On Aug. 17, UT System Chancellor Francisco Cigarroa unveiled plans to establish a medical school in the Rio Grande Valley. That announcement was news to most Texans, but Valley residents and politicians knew the news followed years of their lobbying and planning. The “medical school blueprint,” which explains how the Valley school will operate, does not specifically indicate how it will be funded. Instead, the purpose of the blueprint is to signal in no uncertain terms the UT System’s intention to establish a permanent medical presence in the Valley.
On May 3, the regents announced plans to open a new medical school in Austin. And while it may seem unwise to invest in two medical schools costing hundreds of millions of dollars each at a time when every other news story about higher education focuses on its skyrocketing cost or plunging operating funds, the two schools are smart investments in the future of UT and this state.
Texas’ relatively low unemployment figures have attracted people in search of jobs from across the country. While the shiny new apartment towers rising up just blocks away from campus in downtown are a testament to Austin’s ability to attract a highly skilled, relatively wealthy workforce, the state’s fastest growing region is the less affluent Lower Rio Grande Valley, where average incomes are only slightly more than half of the state’s average income. According to State Senator Eddie Lucio, Jr., a politician from Brownsville who has been working to establish a medical school in the Lower Valley region for years, residents in his senatorial district suffer from higher rates of diabetes, cancer and obesity than other Texans. Due to lack of access to advanced medical facilities, and the region’s endemic poverty, many Valley residents’ medical conditions go untreated or under-treated.

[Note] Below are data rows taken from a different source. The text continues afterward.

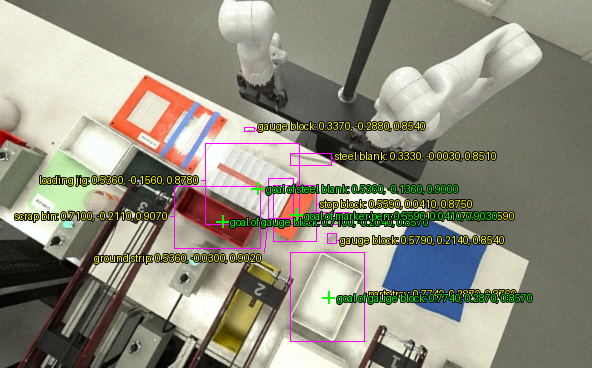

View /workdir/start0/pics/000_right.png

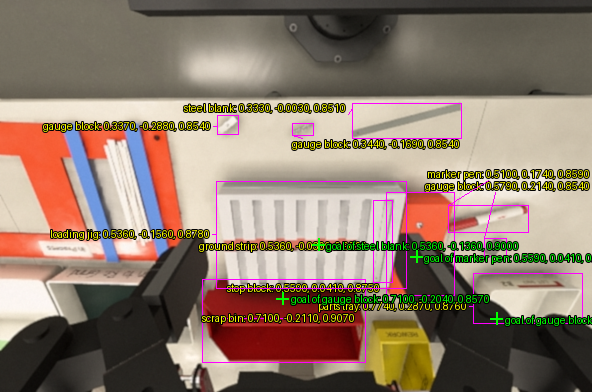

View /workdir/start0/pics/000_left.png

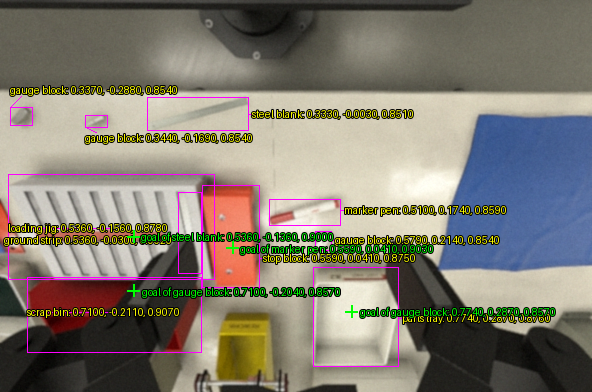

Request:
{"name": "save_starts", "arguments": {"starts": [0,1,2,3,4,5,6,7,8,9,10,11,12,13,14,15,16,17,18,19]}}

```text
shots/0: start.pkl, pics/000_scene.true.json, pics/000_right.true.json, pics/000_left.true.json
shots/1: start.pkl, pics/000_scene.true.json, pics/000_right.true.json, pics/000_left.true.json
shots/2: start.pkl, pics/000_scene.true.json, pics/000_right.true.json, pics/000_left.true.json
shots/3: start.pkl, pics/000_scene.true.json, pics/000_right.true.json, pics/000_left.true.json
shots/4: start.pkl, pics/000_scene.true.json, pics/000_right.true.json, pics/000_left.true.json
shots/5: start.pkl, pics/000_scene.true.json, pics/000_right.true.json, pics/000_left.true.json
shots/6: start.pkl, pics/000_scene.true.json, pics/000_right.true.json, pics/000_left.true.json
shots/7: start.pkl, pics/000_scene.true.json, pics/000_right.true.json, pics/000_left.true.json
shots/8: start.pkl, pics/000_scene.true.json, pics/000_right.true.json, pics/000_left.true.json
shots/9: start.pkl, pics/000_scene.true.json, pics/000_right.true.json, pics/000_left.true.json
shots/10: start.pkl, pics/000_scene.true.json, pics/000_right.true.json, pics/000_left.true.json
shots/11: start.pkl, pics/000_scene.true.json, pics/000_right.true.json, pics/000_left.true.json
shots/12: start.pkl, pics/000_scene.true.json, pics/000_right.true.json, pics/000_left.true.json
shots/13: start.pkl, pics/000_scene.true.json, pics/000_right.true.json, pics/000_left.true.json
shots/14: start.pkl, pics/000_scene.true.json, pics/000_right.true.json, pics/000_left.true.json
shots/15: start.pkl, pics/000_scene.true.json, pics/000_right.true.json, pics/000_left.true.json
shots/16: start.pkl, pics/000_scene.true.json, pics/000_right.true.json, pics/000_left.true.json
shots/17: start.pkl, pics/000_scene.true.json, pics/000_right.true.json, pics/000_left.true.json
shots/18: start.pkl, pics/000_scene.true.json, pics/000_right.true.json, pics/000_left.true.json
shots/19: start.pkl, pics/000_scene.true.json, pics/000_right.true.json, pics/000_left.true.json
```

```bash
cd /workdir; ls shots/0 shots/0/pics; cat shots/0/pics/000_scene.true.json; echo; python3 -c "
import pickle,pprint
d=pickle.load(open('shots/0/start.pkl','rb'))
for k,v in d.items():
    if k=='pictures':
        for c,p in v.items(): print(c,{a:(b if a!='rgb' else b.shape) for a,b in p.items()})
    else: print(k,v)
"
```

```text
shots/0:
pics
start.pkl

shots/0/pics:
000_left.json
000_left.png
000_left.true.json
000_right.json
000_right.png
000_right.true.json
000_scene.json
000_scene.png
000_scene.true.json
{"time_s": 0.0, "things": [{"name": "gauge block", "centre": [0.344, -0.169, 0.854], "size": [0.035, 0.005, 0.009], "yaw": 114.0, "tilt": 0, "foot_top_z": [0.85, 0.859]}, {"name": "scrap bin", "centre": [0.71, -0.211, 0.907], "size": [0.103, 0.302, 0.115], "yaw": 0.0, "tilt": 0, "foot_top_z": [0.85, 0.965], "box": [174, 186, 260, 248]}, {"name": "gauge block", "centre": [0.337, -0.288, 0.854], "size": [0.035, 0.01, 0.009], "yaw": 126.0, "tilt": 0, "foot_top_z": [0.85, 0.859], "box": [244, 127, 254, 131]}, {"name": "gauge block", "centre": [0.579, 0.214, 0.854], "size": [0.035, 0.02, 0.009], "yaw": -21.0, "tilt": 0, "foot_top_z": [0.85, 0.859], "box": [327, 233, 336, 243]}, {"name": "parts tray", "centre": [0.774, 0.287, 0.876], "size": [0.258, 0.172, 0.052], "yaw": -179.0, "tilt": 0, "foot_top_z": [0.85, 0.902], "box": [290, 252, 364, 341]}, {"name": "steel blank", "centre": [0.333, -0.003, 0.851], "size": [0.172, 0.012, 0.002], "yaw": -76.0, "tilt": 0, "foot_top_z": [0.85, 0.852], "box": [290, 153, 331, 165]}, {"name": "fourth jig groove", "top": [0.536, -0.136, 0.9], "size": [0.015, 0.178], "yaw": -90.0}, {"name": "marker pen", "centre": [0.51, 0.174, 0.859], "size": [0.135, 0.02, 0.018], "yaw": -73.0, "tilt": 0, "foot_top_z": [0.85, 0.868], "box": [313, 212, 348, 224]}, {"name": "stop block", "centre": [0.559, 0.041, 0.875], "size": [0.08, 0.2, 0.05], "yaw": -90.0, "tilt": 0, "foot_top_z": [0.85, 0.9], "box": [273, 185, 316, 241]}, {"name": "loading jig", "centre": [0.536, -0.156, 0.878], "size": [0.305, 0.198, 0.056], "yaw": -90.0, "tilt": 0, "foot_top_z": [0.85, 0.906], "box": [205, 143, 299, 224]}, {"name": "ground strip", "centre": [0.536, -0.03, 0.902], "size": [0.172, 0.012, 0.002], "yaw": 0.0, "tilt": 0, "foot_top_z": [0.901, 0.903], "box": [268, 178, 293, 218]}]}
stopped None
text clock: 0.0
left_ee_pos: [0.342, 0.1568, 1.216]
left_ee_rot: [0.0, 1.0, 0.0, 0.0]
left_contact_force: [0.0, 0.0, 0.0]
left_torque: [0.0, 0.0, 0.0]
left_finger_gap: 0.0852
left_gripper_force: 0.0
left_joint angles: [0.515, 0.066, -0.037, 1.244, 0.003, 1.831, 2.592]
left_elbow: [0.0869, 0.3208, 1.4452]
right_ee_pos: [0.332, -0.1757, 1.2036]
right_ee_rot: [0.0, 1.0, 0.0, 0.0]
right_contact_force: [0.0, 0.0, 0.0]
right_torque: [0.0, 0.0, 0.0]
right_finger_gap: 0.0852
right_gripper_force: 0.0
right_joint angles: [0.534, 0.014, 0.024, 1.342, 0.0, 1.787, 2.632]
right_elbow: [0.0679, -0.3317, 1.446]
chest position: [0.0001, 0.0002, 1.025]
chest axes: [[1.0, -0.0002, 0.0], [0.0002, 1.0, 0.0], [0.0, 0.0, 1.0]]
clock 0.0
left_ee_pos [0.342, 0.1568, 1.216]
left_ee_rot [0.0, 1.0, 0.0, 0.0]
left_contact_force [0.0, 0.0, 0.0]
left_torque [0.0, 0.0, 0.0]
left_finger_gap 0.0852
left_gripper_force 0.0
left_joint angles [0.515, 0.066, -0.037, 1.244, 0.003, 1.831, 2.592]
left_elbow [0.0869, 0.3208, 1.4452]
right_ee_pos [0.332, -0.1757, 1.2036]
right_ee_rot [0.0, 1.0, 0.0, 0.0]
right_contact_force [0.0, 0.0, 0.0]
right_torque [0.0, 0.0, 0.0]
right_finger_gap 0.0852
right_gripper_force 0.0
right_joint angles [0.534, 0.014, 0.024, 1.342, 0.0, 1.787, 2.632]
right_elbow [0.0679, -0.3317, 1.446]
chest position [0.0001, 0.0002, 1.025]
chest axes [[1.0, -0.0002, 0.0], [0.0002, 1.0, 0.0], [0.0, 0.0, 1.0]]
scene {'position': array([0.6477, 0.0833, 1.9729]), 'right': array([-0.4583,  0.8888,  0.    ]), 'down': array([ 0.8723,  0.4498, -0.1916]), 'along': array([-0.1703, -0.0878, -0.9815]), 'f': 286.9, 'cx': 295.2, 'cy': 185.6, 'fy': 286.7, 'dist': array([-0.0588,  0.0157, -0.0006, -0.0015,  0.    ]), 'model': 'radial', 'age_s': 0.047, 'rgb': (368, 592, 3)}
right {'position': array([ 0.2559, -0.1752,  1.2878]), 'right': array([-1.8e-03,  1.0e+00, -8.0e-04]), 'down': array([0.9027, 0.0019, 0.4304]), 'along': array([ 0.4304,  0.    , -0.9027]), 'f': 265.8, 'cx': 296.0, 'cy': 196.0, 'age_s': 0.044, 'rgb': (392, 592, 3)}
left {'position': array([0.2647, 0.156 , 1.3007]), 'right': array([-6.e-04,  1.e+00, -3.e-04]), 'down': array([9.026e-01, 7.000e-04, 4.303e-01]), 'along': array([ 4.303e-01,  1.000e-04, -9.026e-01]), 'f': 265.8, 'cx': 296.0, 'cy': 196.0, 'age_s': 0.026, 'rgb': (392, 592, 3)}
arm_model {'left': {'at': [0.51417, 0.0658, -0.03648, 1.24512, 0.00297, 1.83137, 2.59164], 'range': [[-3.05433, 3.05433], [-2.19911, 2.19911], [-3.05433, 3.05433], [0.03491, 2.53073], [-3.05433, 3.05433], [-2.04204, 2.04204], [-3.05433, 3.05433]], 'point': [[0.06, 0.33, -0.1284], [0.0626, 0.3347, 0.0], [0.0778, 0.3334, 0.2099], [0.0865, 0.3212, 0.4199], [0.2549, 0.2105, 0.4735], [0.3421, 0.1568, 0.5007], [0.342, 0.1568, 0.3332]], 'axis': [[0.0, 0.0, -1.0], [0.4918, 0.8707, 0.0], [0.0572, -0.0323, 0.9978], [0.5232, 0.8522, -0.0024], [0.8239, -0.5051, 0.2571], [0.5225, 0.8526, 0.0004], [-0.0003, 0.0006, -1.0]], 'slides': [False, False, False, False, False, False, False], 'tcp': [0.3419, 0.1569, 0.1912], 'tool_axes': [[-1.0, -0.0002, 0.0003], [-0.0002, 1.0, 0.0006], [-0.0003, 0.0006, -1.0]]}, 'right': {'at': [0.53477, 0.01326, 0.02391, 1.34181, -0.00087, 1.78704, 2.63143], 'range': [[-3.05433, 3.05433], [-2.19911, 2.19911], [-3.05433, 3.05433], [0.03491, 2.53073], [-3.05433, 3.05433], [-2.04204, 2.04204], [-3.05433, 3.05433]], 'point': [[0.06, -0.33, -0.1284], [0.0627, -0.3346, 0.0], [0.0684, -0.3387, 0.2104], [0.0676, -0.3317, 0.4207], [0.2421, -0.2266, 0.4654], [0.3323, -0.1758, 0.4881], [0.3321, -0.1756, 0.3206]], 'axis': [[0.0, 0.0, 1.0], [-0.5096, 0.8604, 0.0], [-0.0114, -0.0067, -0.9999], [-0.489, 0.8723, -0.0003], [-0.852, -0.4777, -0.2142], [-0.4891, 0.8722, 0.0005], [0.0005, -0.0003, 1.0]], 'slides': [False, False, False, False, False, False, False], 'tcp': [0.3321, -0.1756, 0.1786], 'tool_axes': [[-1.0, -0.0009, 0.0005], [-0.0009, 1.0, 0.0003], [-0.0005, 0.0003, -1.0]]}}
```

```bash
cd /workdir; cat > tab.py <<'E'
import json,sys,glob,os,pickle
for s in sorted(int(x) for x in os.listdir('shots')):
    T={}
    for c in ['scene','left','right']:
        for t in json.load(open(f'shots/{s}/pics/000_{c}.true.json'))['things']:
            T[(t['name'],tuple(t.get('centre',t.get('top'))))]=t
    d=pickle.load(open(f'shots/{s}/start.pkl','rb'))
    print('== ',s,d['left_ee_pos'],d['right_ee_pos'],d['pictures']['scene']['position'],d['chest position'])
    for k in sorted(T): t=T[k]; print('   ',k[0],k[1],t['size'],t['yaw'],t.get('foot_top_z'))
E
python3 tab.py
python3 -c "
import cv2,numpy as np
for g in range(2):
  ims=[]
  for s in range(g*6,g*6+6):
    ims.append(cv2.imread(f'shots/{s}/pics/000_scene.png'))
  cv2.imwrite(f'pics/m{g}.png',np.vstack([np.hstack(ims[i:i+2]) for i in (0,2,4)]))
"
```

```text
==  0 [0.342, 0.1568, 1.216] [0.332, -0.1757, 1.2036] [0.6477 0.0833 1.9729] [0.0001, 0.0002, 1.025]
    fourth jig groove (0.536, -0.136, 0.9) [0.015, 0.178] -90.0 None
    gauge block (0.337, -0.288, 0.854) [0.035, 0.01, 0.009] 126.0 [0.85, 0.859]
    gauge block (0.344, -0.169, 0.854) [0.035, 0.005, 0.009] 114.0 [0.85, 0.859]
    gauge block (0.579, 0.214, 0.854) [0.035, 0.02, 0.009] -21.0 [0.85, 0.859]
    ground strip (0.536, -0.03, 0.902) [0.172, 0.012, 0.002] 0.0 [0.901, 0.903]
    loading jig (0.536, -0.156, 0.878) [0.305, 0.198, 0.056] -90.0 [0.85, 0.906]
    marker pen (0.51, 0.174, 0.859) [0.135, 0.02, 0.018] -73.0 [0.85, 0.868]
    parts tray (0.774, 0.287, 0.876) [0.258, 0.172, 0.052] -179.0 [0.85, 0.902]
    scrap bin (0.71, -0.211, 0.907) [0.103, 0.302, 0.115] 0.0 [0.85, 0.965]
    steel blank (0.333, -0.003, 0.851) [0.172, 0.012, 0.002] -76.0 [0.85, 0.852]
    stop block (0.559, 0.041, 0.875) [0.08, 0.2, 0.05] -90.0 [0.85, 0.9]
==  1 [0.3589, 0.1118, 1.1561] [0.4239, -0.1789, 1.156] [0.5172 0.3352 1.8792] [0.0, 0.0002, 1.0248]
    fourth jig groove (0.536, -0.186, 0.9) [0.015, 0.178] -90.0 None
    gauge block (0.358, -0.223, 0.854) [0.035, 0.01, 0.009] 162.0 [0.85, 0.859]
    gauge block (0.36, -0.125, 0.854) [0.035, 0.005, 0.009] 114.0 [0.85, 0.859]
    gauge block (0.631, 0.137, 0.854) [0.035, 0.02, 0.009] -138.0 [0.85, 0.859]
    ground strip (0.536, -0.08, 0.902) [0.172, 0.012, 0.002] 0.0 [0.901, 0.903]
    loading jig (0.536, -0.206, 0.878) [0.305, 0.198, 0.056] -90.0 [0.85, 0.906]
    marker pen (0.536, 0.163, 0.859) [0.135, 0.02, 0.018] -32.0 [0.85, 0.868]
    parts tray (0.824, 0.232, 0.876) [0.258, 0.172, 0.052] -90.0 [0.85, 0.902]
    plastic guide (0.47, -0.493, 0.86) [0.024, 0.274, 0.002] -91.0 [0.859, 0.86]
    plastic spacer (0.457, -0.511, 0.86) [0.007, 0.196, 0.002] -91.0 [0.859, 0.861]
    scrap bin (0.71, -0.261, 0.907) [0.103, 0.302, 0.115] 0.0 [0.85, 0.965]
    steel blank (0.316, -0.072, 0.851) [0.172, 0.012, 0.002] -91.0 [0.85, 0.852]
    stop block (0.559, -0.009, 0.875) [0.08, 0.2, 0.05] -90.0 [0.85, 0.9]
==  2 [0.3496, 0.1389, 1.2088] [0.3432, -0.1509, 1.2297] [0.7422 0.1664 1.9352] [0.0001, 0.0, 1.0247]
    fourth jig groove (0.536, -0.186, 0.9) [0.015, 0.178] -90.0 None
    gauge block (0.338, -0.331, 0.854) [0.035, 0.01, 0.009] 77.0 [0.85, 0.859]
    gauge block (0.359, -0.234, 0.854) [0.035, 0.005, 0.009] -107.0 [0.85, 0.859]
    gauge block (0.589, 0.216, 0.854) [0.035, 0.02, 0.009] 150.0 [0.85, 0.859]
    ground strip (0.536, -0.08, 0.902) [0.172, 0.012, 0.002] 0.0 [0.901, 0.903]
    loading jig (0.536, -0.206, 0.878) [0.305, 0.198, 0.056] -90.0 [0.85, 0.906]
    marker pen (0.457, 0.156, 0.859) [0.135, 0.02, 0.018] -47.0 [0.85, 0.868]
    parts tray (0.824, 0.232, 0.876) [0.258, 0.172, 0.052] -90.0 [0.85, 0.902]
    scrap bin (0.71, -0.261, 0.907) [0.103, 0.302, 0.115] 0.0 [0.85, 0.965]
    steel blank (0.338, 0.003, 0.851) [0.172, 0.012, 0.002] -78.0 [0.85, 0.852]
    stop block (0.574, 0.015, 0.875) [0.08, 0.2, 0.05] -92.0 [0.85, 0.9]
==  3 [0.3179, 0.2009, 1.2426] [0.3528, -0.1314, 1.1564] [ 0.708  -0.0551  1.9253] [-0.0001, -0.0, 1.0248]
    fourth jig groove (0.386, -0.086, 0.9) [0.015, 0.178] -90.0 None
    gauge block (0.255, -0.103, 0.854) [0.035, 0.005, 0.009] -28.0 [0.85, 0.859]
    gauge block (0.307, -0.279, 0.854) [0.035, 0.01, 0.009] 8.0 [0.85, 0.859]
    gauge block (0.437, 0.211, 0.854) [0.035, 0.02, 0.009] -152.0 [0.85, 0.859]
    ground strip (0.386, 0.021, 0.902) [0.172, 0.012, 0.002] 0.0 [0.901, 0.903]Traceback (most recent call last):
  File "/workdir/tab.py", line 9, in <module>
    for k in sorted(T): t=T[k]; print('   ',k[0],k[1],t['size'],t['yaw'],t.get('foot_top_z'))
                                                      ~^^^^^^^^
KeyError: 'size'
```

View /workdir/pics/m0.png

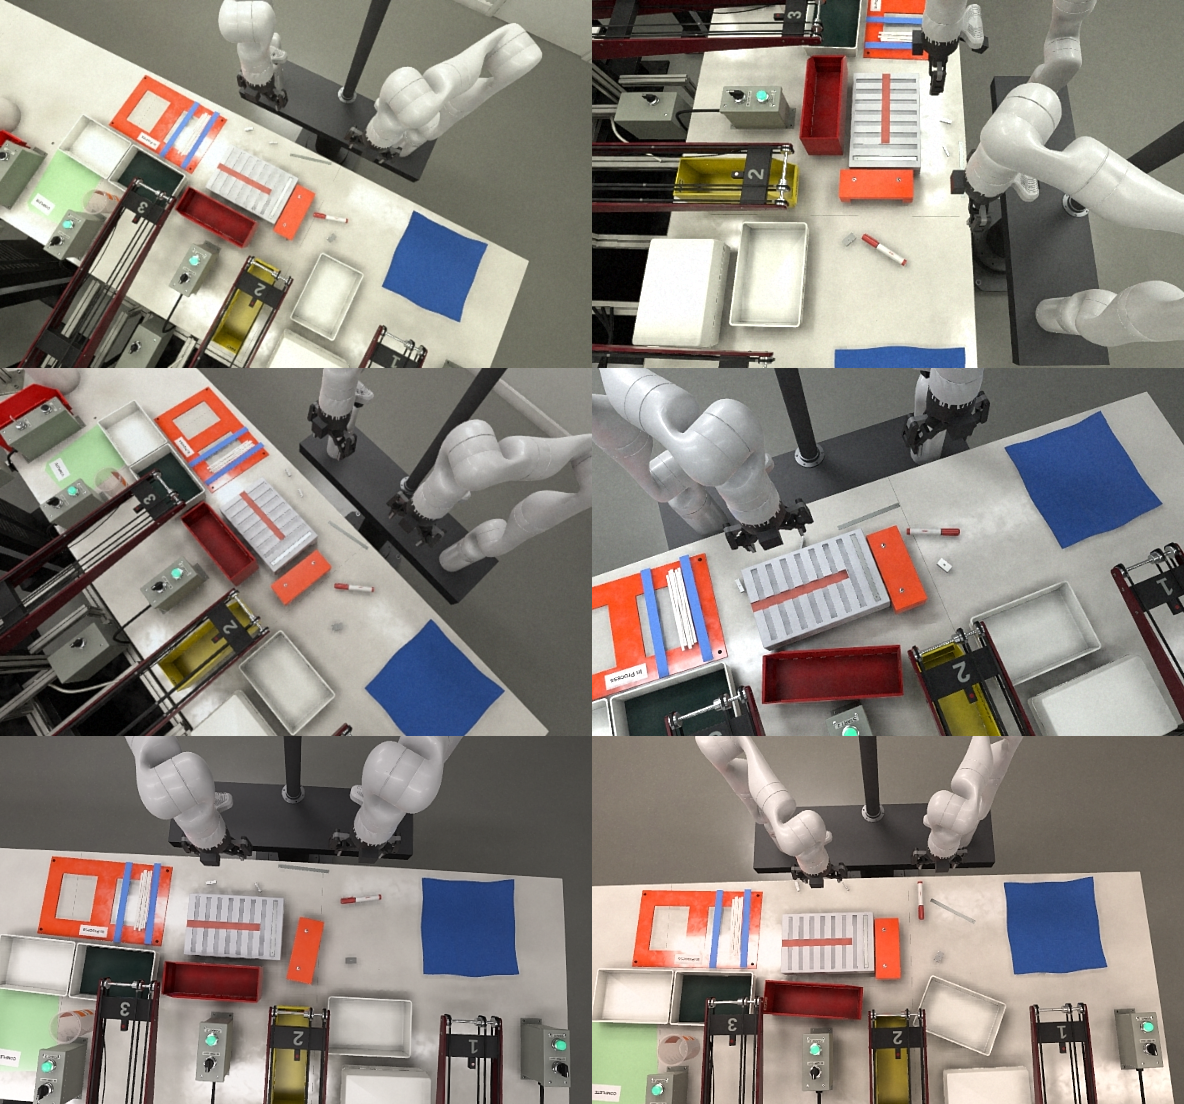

The establishment of a medical school in the Valley will help to improve the situation not only by providing a place for Valley residents to seek treatment, but also by graduating physicians and surgeons who will practice in the area. According to the Texas Medical Association, the state reports a ratio of only 157 doctors per 100,000 residents, far below the 220 doctors per 100,000 reported for the nation. Texas’ ratio is not likely to improve as more people move to the state. Many of those new Texans are taking low-wage jobs that do not provide health insurance. Without the ability to train more doctors and keep them in the regions of the state where the need for their services is most urgent, Texas could fall even further behind in national health rankings. Because doctors tend to stay in the communities where they complete their residency programs, the addition of a medical school will mean a welcome influx of physicians to the Valley region.
While Austin enjoys a robust health care infrastructure compared to the Valley’s, the city and UT students will still benefit from the development of a leading medical school and associated research hospital. The school will not only increase access to health care for residents of the Central Texas region who travel to Austin for advanced medical treatment, but will also replace the aging and overtaxed facilities at University Medical Center – Brackenridge. Additionally, among the fifteen highest-ranked universities in the country, UT Austin is only one of four without an associated medical school in the same city. The addition of such a facility would build on the university’s existing relationship with the Dell Pediatric Research Institute, and would serve to strengthen UT’s already highly ranked nursing, pharmacy, biology and education programs.
As students interested in boosting the prestige of our degrees and as Texans concerned with the future competitiveness and well-being of our fellow Texans, we all ought to champion efforts to establish the schools. The support of the Board of Regents is an important step forward, but several questions remain to be answered, particularly regarding how the schools will be funded. Austin voters will face this question in the Nov. 6 elections when they will decide whether or not to approve a multi-million dollar bond issue to help to fund a medical school and research hospital in Austin. Despite the cost, medical schools in Austin and the Valley will improve the health and competitiveness of the state.